A cDNA encoding a protein homologous to hPLRP-1 was previously isolated from a rat pancreas library (18). A cDNA corresponding to rat PLRP-2 has not been described. To determine if the rat pancreas has mRNA for a PLRP-2, a putative, partial rat cDNA for PLRP-2 was isolated from pancreas RNA by PCR. Direct sequence analysis of this cDNA demonstrates 95% identity to the nucleotide sequence of the corresponding region in the mPLRP-2 cDNA. Screening of a rat pancreas library probe derived from this cDNA produced a complete cDNA.

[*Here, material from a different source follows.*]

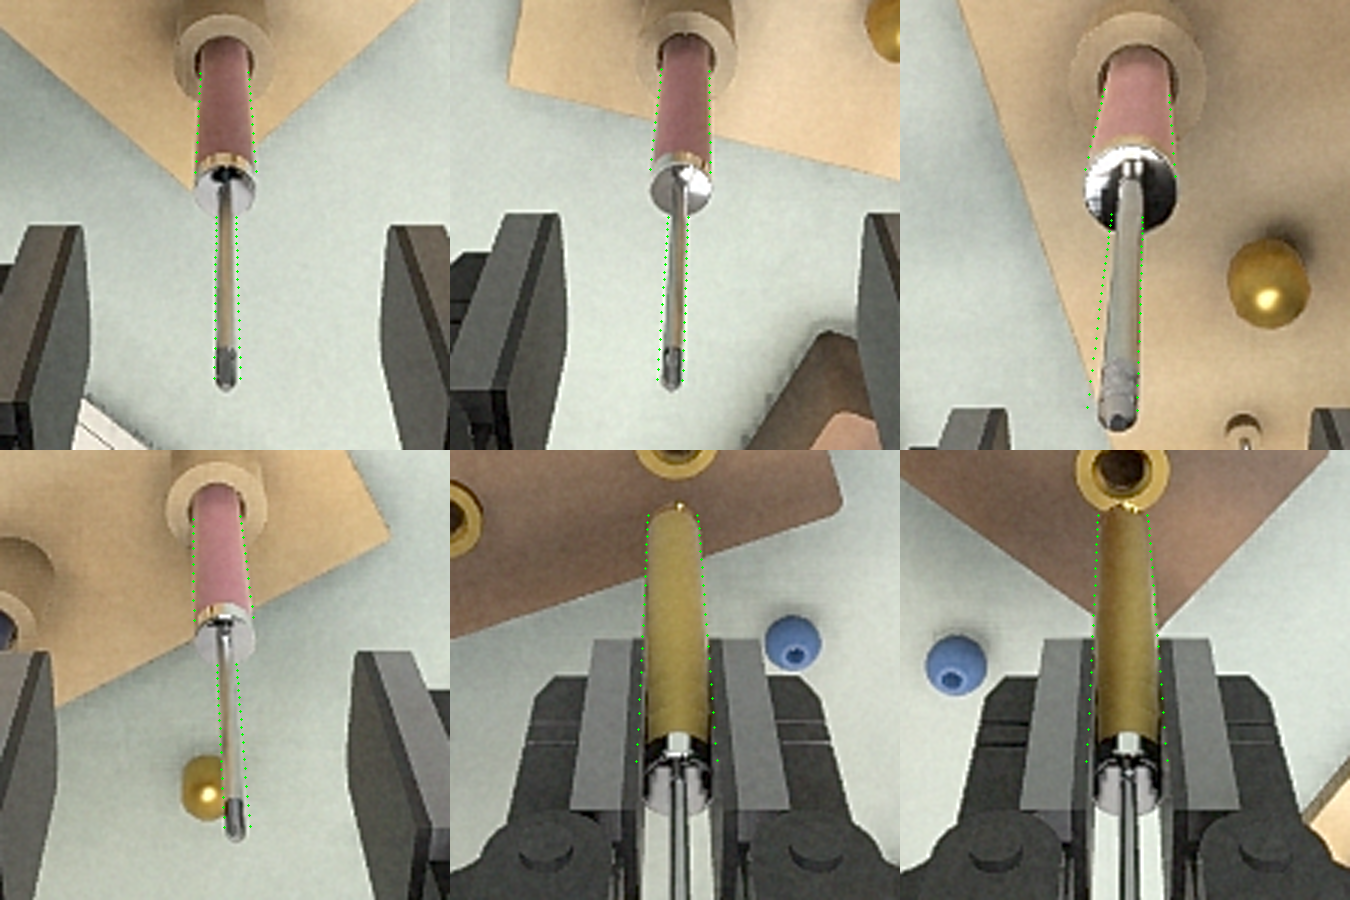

Figure 2 shows the nucleotide sequence and the predicted amino acid sequence of this 1,546-bp clone. A protein sequence of 482 amino acids is predicted, although the actual protein may be 468 amino acids. The sequence Lys-Glu-Val-Cys-Tyr is the predicted NH₂-terminus of the mature protein by analogy to other lipases, but two methionines are candidates for the translation start site, and the length of the signal peptide is not certain. It may be 16 or 30 amino acids long. Neither potential initiation site is homologous to the initiation consensus sequence, so that criterion does not discriminate between the two sites (8). Most pancreatic exocrine proteins have short leader sequences, 16 to 20 amino acids. Analogy to these proteins predicts that the second methionine is the start site (12). There is no poly(A) tail on the clone, indicating that part of the 3′-untranslated region is missing.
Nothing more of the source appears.